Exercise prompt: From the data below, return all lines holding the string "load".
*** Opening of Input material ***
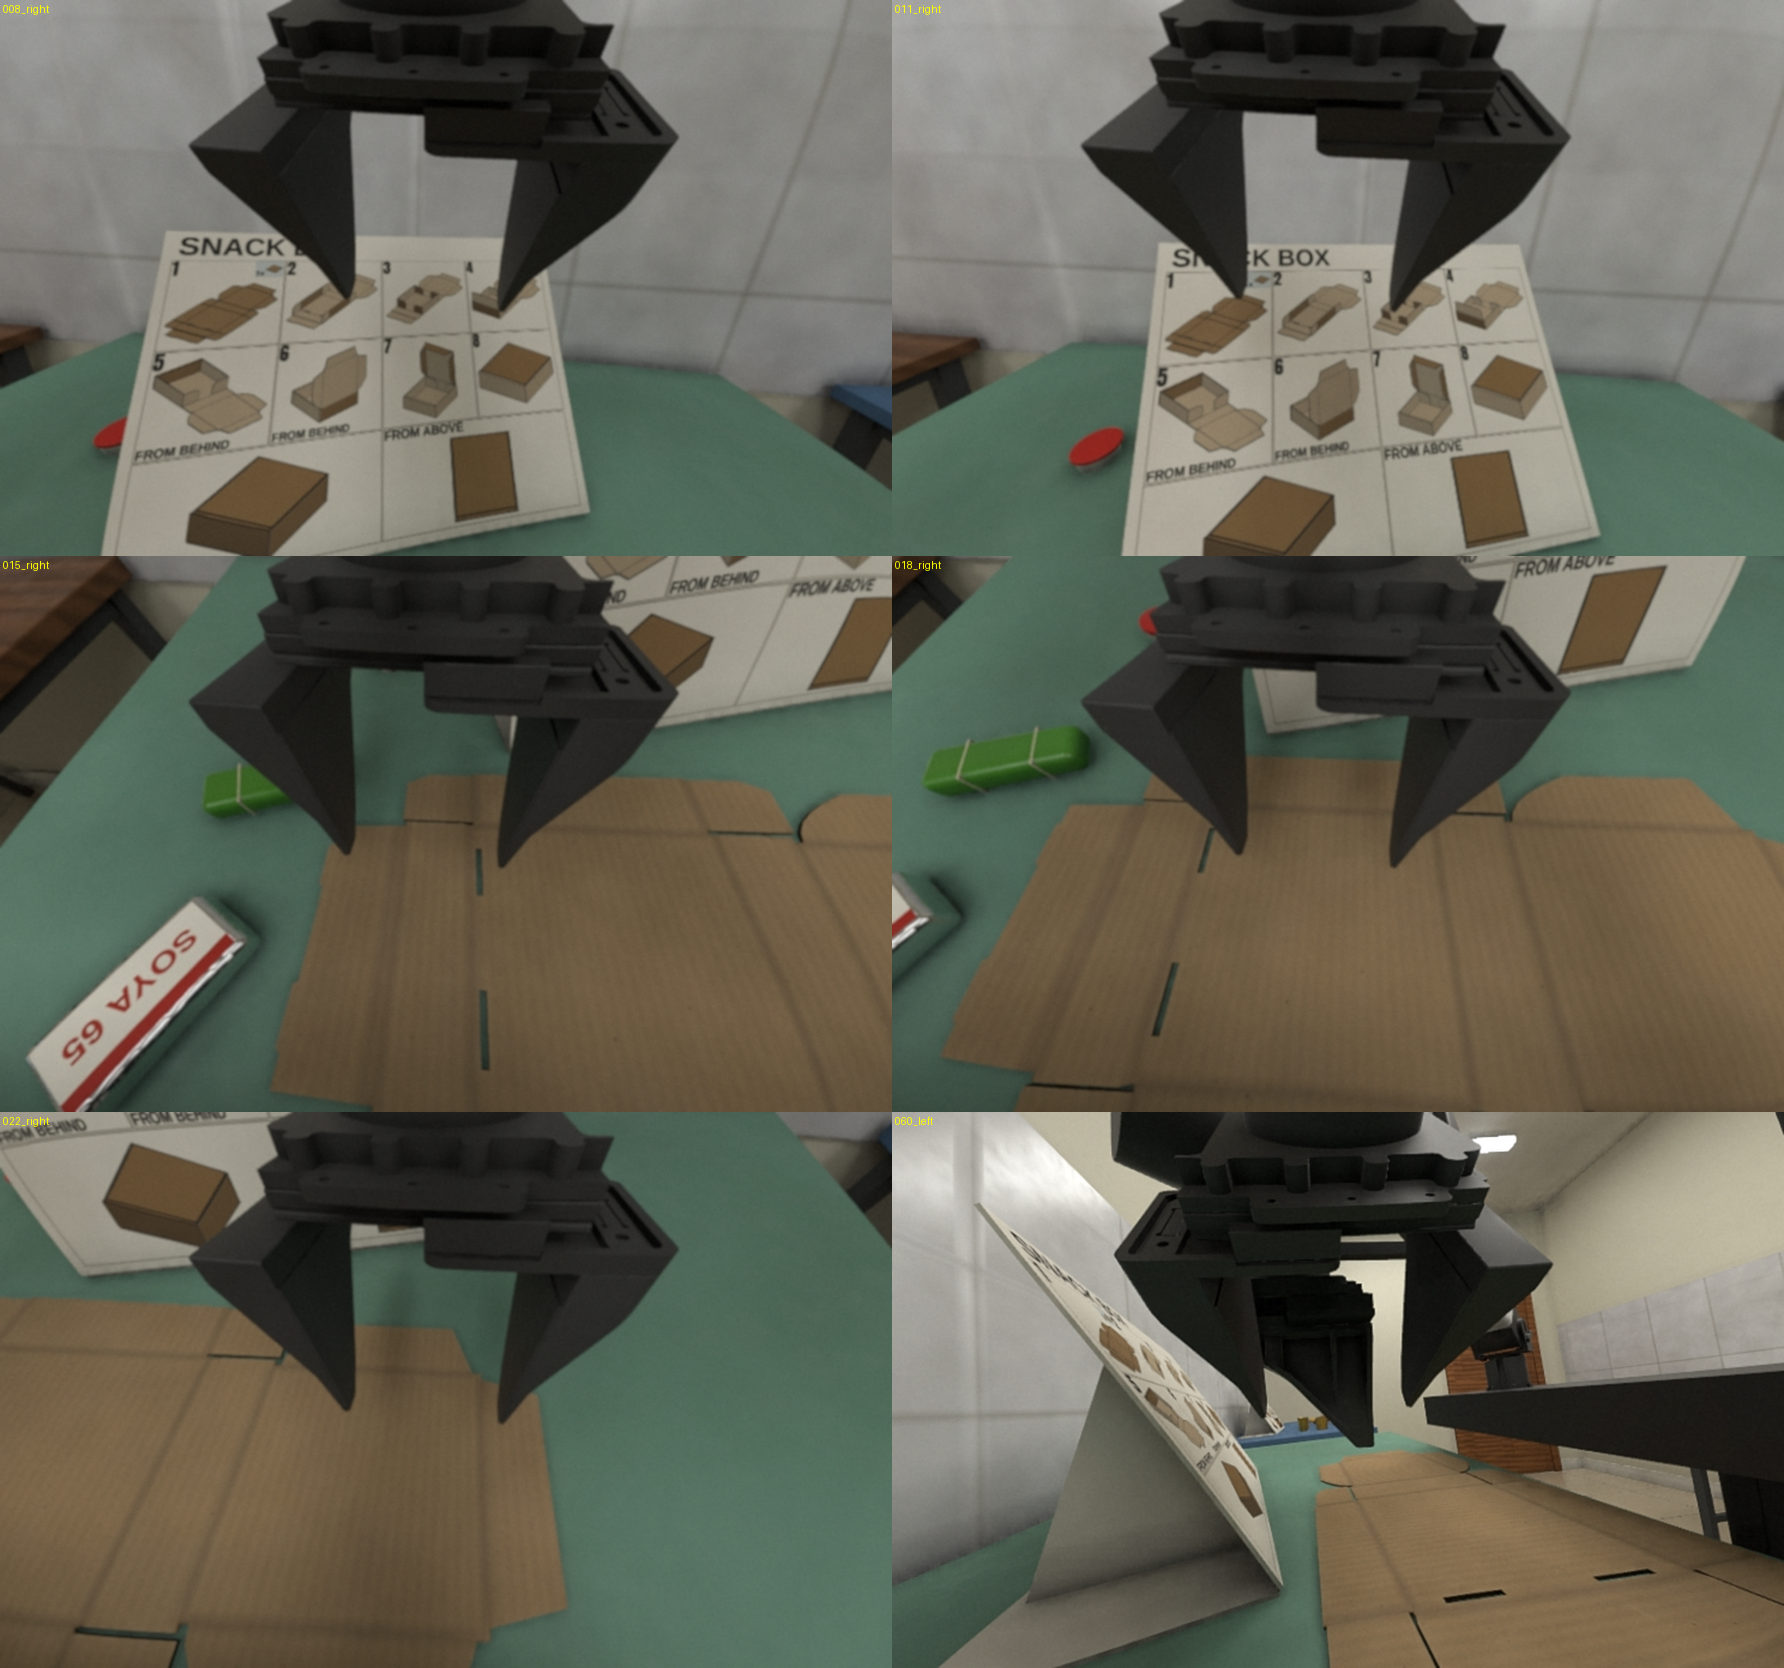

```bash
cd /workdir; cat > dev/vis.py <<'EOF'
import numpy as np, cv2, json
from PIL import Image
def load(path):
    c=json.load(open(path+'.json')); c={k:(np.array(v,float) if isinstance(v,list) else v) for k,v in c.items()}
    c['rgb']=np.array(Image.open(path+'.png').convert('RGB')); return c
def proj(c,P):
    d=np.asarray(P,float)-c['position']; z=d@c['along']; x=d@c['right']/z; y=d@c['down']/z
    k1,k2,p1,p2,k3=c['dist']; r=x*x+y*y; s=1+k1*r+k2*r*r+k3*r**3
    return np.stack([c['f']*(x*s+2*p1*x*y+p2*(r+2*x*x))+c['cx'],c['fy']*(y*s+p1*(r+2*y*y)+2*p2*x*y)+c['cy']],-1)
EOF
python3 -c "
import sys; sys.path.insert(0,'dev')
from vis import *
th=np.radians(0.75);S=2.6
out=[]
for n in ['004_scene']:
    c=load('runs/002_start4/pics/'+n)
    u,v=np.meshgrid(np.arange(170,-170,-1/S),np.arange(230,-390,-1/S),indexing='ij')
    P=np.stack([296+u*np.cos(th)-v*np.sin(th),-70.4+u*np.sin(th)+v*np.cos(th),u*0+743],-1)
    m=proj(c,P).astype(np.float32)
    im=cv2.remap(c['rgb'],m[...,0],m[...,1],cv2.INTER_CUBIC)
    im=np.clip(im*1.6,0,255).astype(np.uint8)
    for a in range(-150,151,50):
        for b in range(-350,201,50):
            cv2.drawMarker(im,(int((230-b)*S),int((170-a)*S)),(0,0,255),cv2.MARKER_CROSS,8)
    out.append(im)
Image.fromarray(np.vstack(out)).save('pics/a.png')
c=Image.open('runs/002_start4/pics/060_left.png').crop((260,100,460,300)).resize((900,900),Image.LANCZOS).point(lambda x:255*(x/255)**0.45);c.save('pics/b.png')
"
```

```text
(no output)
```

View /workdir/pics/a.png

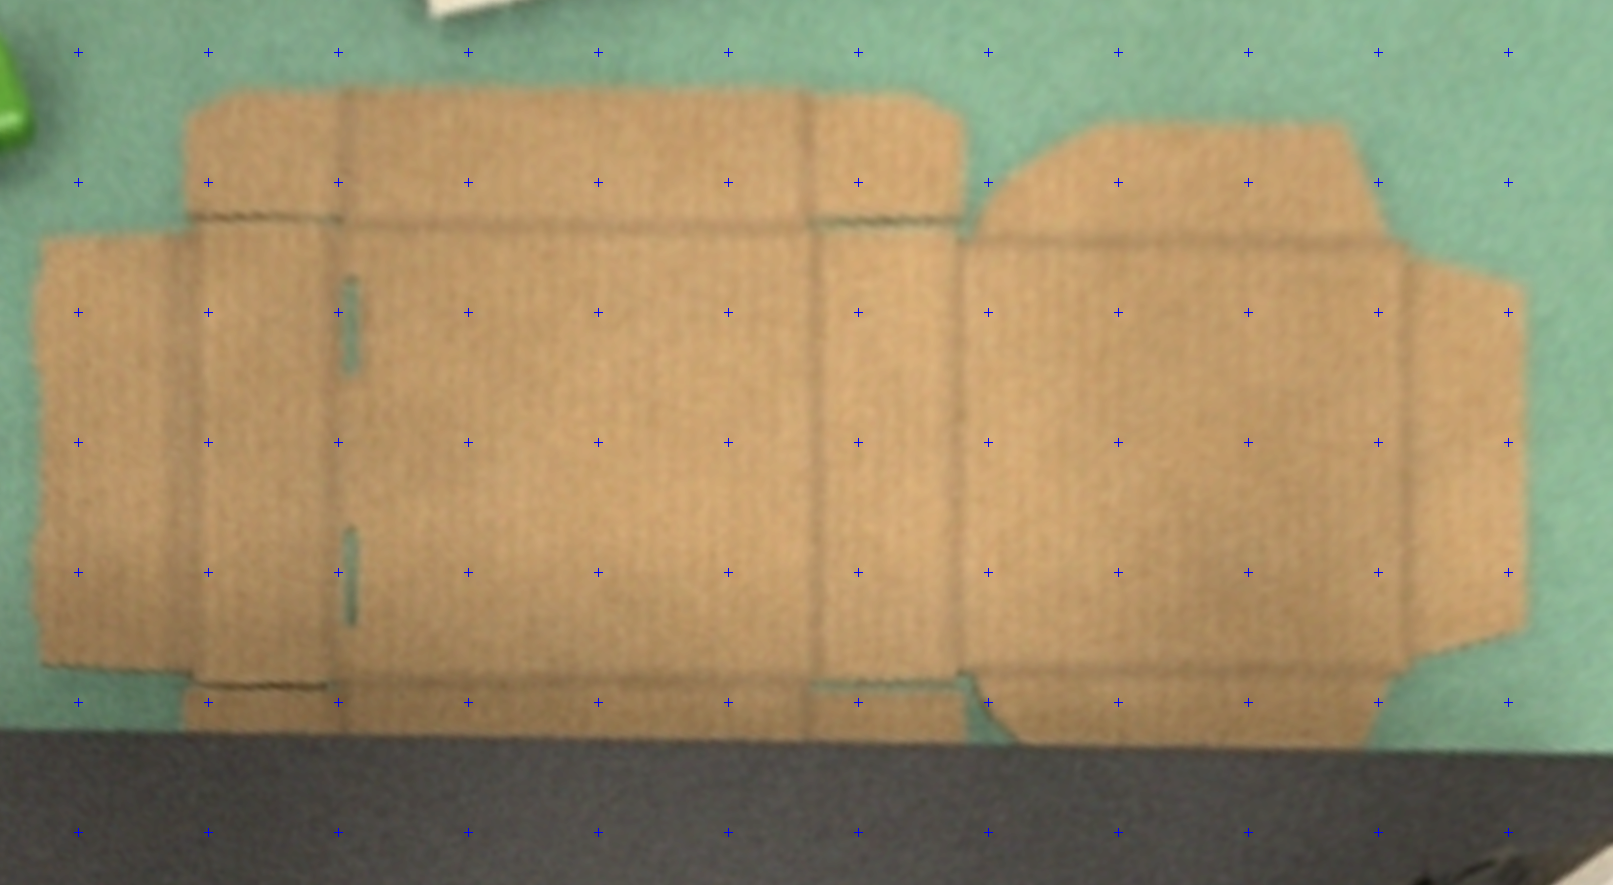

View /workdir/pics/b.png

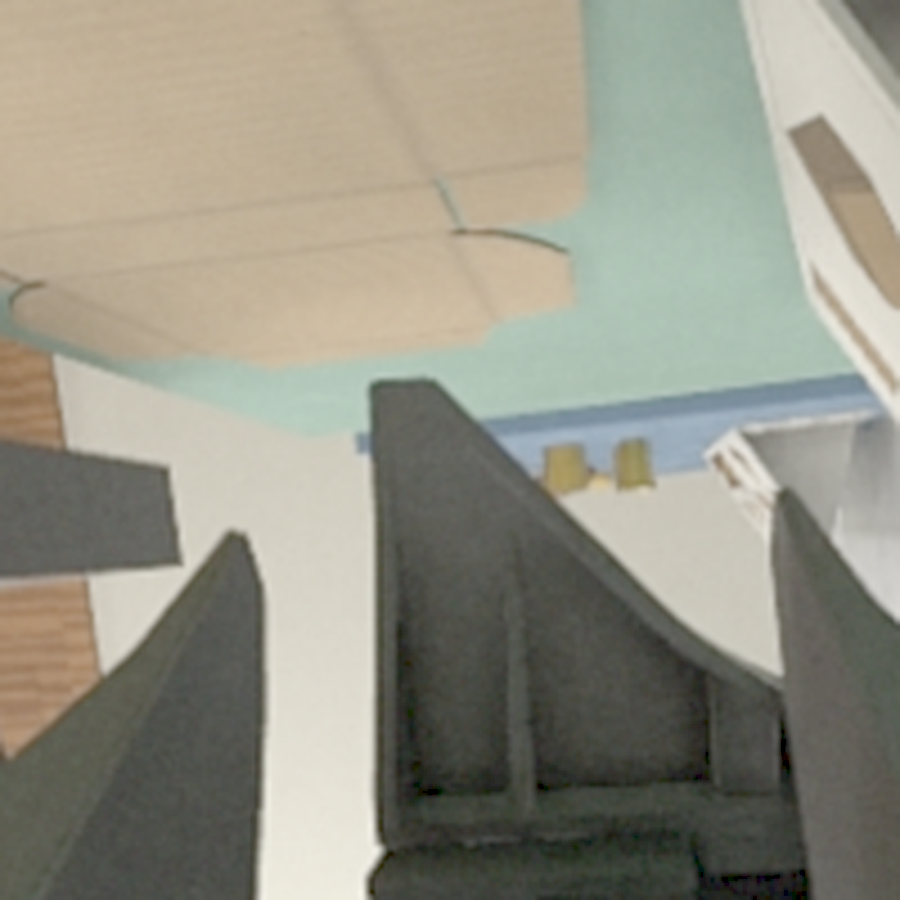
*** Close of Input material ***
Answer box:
def load(path):
    c=json.load(open(path+'.json')); c={k:(np.array(v,float) if isinstance(v,list) else v) for k,v in c.items()}
    c=load('runs/002_start4/pics/'+n)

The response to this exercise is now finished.